Un mécanisme de marché souhaité

Mais comment y parvenir alors que le principal instrument capable de ...

sortir la filière du plateau, où elle stagne, se trouve remis en question – en l’occurrence la Contribution climat énergie, dont la trajectoire à la hausse est stoppée ? « La taxe carbone nous remettait en ligne pour retrouver de la compétitivité par rapport au gaz, en 2021, pour des projets qui mettent plusieurs années à se construire. Aujourd’hui, nous sommes dans l’inconnu », s’inquiète Pascal Roger, président de la Fedene. Cette fédération des entreprises de l’efficacité énergétique ne veut pas se substituer au gouvernement pour proposer une relance de la taxe. En revanche, elle estime qu’un mécanisme de marché, avec fiscalité incitative compensée par ailleurs, reste le plus adapté pour favoriser les sources de calories renouvelables comme le bois, la géothermie, la chaleur de récupération face au gaz. « Si ce mécanisme est absent, alors il nous faudra des aides pour reprendre la bonne trajectoire », formule Pascal Roger.

La réserve des CEE

Quelles aides ? La Fedene rappelle que le soutien de l’Ademe à la chaleur renouvelable depuis dix ans culmine à 800 M€, très en deçà des aides cumulées apportées aux EnR électriques via la CSPE. C’est une première piste, qui pourrait justifier une nouvelle augmentation du Fonds Chaleur. Mais d’autres idées pourraient émerger lors du groupe de travail. Par exemple, mieux mobiliser les certificats d’économies d’énergie, à la recherche de nouveaux gisements, justement.

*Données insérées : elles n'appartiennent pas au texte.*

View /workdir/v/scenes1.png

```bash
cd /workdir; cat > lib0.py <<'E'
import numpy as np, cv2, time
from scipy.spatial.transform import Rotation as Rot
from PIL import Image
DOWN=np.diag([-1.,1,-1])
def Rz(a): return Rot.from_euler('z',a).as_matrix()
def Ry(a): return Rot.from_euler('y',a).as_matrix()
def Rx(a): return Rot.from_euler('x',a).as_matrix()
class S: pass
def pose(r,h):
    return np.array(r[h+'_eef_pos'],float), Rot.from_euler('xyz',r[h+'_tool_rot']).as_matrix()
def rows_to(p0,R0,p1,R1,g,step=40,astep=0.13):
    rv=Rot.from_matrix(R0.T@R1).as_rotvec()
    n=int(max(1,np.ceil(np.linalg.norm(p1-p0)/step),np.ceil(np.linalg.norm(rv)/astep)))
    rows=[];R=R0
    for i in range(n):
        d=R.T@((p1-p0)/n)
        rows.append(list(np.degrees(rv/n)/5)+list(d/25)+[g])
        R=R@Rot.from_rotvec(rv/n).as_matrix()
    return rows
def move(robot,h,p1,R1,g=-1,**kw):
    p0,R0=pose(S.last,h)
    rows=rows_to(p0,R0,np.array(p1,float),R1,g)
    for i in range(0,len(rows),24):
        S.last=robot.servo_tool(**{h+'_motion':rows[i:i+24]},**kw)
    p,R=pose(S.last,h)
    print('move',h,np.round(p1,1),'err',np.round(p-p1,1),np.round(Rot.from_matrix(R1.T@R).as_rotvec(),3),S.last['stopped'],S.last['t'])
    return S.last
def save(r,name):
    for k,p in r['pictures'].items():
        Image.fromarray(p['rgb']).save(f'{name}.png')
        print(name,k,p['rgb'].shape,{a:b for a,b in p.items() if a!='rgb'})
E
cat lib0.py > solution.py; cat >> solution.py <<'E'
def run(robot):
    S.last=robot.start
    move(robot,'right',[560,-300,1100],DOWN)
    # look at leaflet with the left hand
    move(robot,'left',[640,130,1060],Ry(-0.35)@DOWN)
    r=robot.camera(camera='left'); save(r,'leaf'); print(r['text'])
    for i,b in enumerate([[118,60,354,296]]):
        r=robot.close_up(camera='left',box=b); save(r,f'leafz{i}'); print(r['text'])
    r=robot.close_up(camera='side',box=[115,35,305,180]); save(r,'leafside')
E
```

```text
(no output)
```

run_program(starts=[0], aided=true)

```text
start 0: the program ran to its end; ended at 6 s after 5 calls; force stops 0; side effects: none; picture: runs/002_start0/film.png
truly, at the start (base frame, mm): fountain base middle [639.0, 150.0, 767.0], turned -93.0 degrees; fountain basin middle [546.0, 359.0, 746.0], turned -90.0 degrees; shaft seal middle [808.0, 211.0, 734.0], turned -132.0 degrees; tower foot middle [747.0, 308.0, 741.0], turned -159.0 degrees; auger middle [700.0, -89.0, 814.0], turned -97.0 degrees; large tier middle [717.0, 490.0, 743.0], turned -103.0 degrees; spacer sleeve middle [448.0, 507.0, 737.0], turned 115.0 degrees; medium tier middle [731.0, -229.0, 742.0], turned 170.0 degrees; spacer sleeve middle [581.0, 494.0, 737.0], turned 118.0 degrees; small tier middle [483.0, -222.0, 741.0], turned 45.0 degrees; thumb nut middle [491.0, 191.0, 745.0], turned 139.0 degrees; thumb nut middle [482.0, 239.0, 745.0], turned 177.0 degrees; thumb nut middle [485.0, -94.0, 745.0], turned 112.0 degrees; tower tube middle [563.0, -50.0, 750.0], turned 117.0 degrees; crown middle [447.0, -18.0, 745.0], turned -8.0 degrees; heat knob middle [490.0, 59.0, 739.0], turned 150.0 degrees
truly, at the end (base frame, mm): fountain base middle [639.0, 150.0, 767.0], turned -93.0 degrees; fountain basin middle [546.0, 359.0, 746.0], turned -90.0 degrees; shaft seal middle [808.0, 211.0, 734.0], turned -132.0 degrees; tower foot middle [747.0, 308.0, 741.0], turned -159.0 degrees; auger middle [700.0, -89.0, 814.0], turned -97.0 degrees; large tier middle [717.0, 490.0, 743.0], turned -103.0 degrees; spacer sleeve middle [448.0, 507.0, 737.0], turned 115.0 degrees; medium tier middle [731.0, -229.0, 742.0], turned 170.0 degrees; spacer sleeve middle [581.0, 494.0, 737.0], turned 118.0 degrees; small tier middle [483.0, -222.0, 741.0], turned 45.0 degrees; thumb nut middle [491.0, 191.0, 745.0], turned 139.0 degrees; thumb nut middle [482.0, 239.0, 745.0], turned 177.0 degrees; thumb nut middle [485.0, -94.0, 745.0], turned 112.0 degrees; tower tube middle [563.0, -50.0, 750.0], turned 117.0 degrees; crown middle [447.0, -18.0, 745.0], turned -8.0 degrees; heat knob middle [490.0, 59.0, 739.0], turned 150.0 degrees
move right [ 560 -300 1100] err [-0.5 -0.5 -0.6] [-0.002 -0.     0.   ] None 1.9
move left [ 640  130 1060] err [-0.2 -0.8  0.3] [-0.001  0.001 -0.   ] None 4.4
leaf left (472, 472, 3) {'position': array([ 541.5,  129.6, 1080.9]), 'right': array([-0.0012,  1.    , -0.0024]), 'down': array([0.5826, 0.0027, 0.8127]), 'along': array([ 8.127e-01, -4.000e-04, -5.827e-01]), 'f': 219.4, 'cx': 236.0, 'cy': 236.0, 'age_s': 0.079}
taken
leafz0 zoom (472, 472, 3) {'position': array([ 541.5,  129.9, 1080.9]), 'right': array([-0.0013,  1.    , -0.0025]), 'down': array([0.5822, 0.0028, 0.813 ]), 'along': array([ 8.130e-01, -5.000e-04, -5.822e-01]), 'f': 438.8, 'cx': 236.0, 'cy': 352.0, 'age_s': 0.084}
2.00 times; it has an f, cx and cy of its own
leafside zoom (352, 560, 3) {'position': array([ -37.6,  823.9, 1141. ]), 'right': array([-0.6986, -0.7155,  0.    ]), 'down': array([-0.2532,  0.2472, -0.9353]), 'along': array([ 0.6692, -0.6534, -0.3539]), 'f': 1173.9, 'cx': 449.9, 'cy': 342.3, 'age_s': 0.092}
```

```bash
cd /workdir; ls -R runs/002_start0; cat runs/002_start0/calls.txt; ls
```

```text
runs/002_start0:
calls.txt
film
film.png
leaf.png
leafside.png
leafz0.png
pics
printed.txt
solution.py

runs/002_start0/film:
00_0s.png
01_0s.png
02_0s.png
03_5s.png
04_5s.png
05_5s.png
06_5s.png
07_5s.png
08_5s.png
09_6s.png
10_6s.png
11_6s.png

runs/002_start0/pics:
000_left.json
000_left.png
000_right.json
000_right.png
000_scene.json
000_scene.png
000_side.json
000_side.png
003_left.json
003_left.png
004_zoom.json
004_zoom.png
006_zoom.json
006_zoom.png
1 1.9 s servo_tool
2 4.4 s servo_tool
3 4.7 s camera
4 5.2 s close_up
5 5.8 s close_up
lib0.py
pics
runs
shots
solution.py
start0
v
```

D’autres mesures, non financières, semblent envisageables et certaines sont d’ailleurs déjà suggérées par la PPE. Le « classement » des réseaux par exemple, afin qu’une collectivité rende obligatoire le raccordement, pour les nouveaux bâtiments ou les bâtiments lourdement rénovés, dans les zones favorables. Ou encore, demander aux villes de plus de 10 000 habitants une étude systématique de faisabilité. A noter que Via Seva, une association de promotion des réseaux de chaleur, a lancé en janvier dernier une carte en ligne des 535 réseaux de chaleur et de froid existants, assortie de plus de 350 plans de réseaux, appelés « réseaux prospectifs », lesquels donnent une idée du potentiel du pays.